ISRCTN	ISRCTN39988897
DOI	https://doi.org/10.1186/ISRCTN39988897
Protocol serial number	N/A
Sponsor	Vrije University Medical Centre (VUMC) (The Netherlands)
Funder	Vrije University Medical Centre (VUMC) (The Netherlands)

Submission date: 27/06/2007
Registration date: 27/06/2007
Last edited: 05/08/2021

Recruitment status: No longer recruiting
Overall study status: Completed
Condition category: Urological and Genital Diseases

Prospectively registered

Protocol

Statistical analysis plan

Results

Individual participant data

Plain English summary of protocol

Not provided at time of registration

Contact information

Dr A.J.M. Bij de Vaate
Scientific

Vrije University Medical Centre (VUMC)
Department of Obstetrics and Gynaecology
De Boelelaan 1117
Amsterdam
1081 HV
Netherlands

Phone	+31 (0)20 444 3613
Email	m.bijdevaate@vumc.nl

Study information

Primary study design	Observational
Study design	Observational prospective cohort study
Secondary study design	Cohort study
Scientific title	Scar Evaluation after Caesarean by Ultrasound Registry
Study acronym	SECURE
Study objectives	The primary hypothesis is that an association exists between the presence of a niche and abnormal uterine bleeding in women who had a previous caesarean section.
Ethics approval(s)	Ethics approval received from the medical ethics committee of Vrije University Medical Centre (METc VUmc) on the 4th September 2007 (ref: 2007/126).
Health condition(s) or problem(s) studied	Abnormal uterine bleeding, uterine rupture, caesarean section
Intervention	Gel instillation sonohysterography is performed 6 to 12 months after caesarean section to detect a niche. Women are asked to fill in a questionnaire and keep a diary card to discover abnormal uterine bleeding.

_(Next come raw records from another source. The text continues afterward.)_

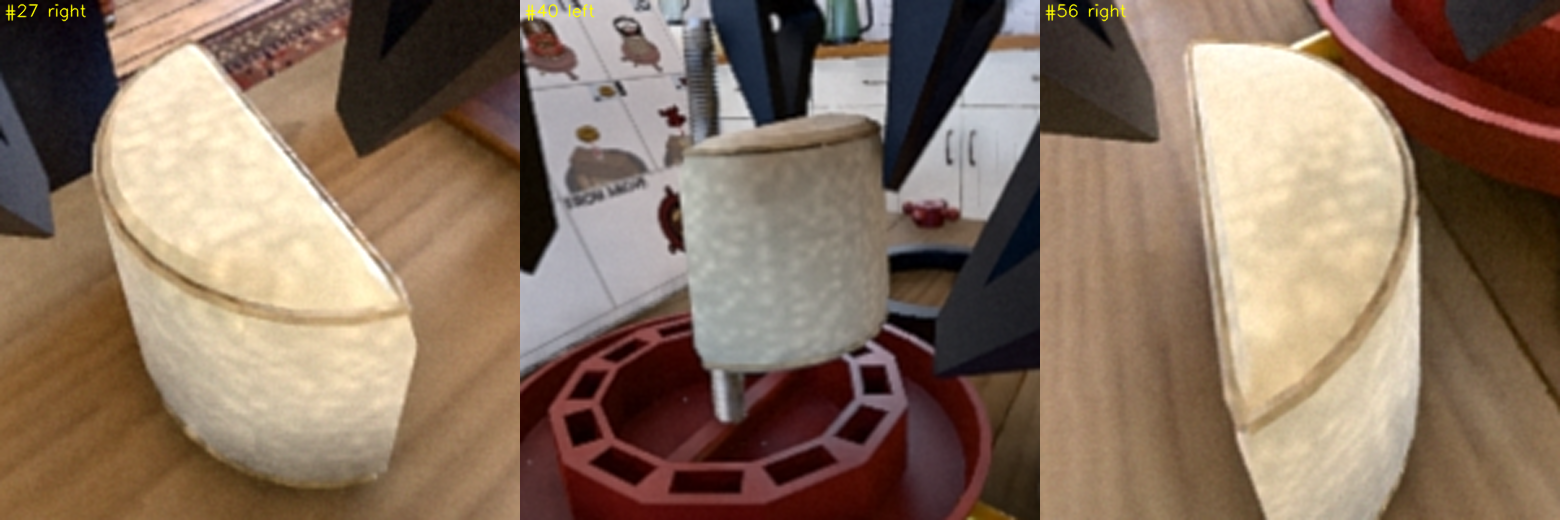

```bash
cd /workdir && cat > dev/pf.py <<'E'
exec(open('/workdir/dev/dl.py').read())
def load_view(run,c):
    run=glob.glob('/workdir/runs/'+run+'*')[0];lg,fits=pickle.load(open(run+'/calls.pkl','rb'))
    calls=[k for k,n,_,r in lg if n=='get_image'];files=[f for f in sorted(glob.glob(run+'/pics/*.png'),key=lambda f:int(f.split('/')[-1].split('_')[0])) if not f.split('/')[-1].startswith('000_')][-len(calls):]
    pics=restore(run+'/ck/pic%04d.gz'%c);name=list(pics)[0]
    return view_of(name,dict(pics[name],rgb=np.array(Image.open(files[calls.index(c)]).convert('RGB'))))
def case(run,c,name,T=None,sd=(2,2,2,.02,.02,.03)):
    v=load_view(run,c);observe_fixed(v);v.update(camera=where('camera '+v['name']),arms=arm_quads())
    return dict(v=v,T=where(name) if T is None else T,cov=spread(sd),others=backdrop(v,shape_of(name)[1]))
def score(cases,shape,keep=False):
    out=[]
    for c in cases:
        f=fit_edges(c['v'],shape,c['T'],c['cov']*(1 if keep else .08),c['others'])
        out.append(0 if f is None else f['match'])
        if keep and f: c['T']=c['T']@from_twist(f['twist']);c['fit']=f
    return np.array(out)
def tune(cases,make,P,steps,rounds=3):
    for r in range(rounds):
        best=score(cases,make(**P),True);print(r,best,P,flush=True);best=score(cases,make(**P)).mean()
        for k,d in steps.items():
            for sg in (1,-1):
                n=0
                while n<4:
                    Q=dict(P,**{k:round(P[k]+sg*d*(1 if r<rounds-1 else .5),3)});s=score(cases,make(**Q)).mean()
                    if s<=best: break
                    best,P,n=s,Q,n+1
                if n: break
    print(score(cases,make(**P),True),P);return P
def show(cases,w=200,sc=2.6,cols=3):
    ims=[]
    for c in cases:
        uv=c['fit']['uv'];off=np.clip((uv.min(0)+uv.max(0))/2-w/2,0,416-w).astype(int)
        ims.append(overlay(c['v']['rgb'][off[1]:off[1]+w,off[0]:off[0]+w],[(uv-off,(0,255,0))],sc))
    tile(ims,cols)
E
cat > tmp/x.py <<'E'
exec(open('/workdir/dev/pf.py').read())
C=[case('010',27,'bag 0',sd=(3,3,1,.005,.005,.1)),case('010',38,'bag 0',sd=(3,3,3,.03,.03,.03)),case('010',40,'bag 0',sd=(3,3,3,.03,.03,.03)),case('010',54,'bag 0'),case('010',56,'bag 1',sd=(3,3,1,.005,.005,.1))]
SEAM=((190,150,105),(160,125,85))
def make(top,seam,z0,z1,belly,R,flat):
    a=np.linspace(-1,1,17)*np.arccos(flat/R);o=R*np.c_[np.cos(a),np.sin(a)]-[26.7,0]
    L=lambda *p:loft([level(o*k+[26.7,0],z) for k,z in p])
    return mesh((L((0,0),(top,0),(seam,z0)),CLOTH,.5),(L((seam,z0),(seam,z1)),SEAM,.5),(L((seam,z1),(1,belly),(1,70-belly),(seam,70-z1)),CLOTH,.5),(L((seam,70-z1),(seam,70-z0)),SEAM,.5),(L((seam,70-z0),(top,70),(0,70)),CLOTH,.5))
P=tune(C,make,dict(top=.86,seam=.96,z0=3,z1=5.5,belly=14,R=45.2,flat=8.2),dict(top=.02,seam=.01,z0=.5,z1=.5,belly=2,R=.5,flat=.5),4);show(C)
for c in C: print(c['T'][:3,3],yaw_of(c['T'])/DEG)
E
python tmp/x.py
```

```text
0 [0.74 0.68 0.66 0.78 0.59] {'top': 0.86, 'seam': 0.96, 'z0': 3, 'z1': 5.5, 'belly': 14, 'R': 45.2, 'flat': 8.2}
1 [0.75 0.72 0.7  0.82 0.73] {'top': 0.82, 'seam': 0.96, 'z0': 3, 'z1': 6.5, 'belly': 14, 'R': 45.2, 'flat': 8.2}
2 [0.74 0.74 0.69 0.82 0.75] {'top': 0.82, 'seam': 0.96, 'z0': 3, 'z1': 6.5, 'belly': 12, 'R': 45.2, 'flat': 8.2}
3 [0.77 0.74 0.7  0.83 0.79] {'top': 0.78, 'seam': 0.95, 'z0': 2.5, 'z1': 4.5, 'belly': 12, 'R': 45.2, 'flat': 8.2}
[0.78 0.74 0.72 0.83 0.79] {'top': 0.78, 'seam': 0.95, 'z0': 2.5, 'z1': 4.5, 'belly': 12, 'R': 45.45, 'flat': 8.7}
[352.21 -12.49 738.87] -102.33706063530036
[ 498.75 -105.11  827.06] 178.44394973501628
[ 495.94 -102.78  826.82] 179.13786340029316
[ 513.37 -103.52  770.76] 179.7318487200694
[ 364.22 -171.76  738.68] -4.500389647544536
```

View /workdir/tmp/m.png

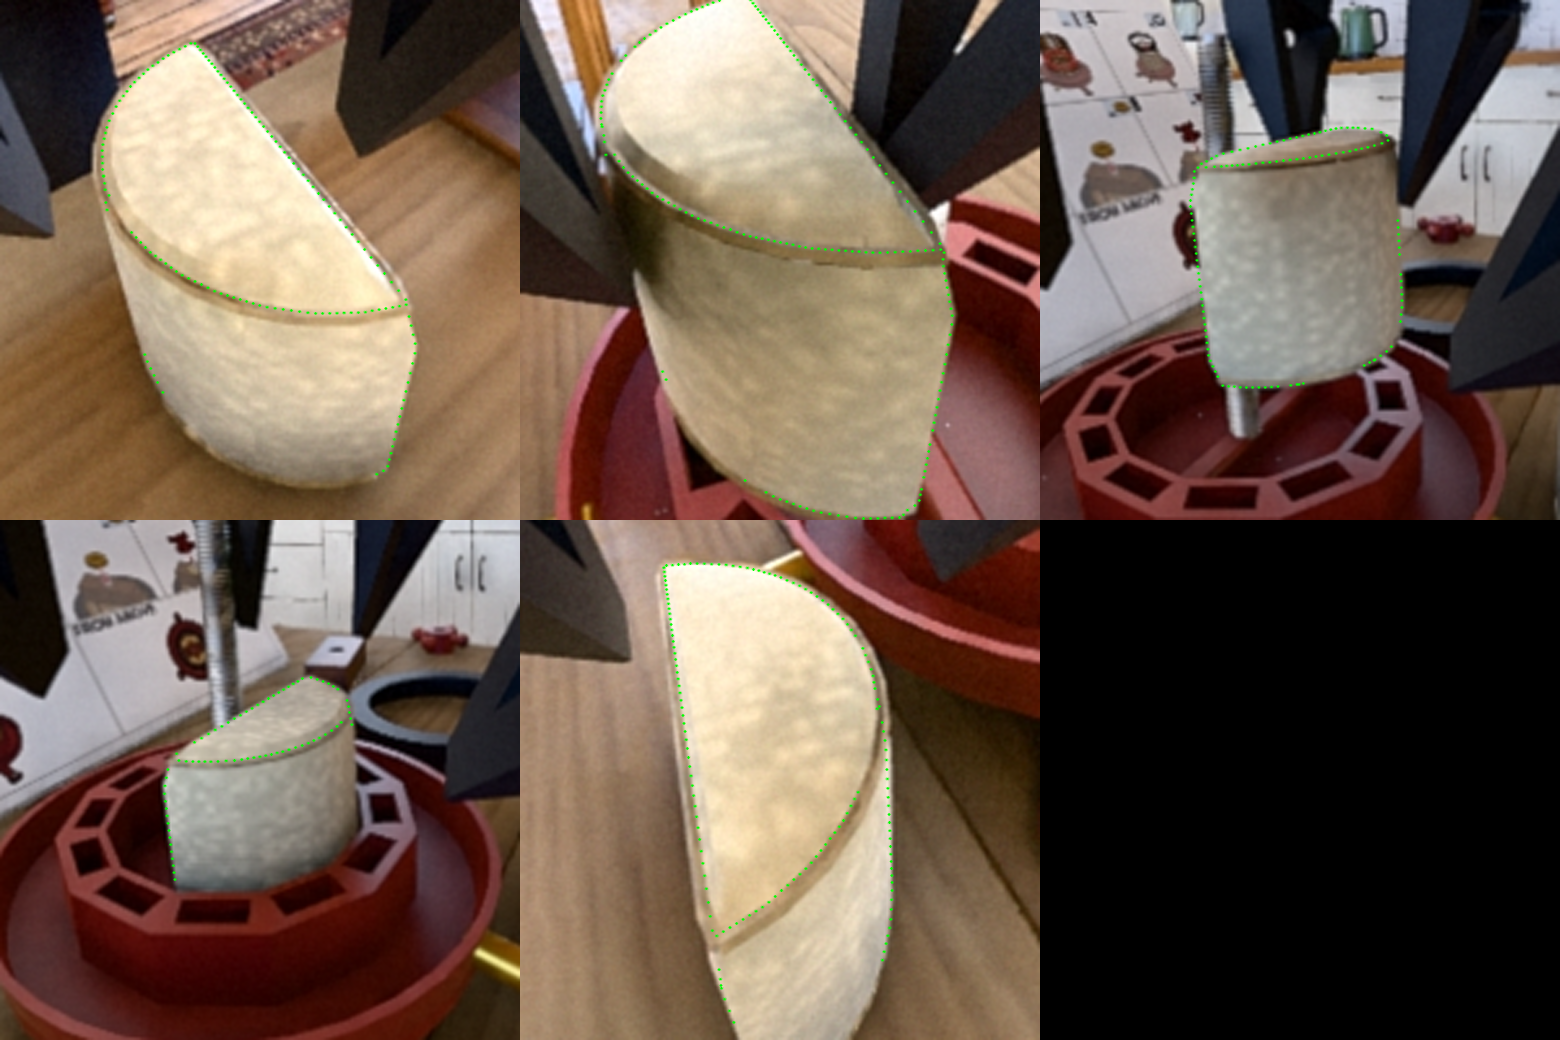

In case of subsequent pregnancy, transvaginal ultrasound is performed to detect the presence of a niche and measure the thinnest zone of the lower uterus segment.
Intervention type	Other
Primary outcome measure(s)	1. A well circumscribed anatomical niche classification. The niches will be measured by ultrasound 6 - 12 months after caesarean section 2. A difference in uterine bleeding pattern between women with different niche types (based on the classification), with a follow-up of the bleeding pattern for 5 years after caesarean section
Key secondary outcome measure(s)	1. To demonstrate a relation between niche and Lower Uterine Segment (LUS) thickness in case of a subsequent pregnancy. The LUS will be measured between 16 and 20 weeks gestation, and between 36 and 38 weeks gestation 2. To demonstrate an association between: 2.1. Niche and (in)complete uterine rupture 2.2. LUS thickness and (in)complete uterine rupture To identify an (in)complete rupture, the course of the pregnancy will be recorded
Completion date	01/07/2012

Eligibility

Participant type(s)	Patient
Age group	Not Specified
Sex	Female
Target sample size at registration	224
Total final enrolment	225
Key inclusion criteria	1. Caesarean delivery in the past history 2. Signed informed consent form
Key exclusion criteria	1. Pregnancy 2. Pelvic inflammatory disease
Date of first enrolment	01/07/2007
Date of final enrolment	01/07/2012

Locations

Countries of recruitment

Netherlands

Study participating centre

Vrije University Medical Centre (VUMC)

Amsterdam
1081 HV
Netherlands

Results and Publications

Individual participant data (IPD) Intention to share	No
IPD sharing plan summary	Not provided at time of registration
IPD sharing plan

Study outputs

Output type	Details	Date created	Date added	Peer reviewed?	Patient-facing?
Results article		01/01/2011	05/08/2021	Yes	No

Editorial Notes

05/08/2021: Publication reference and total final enrolment added.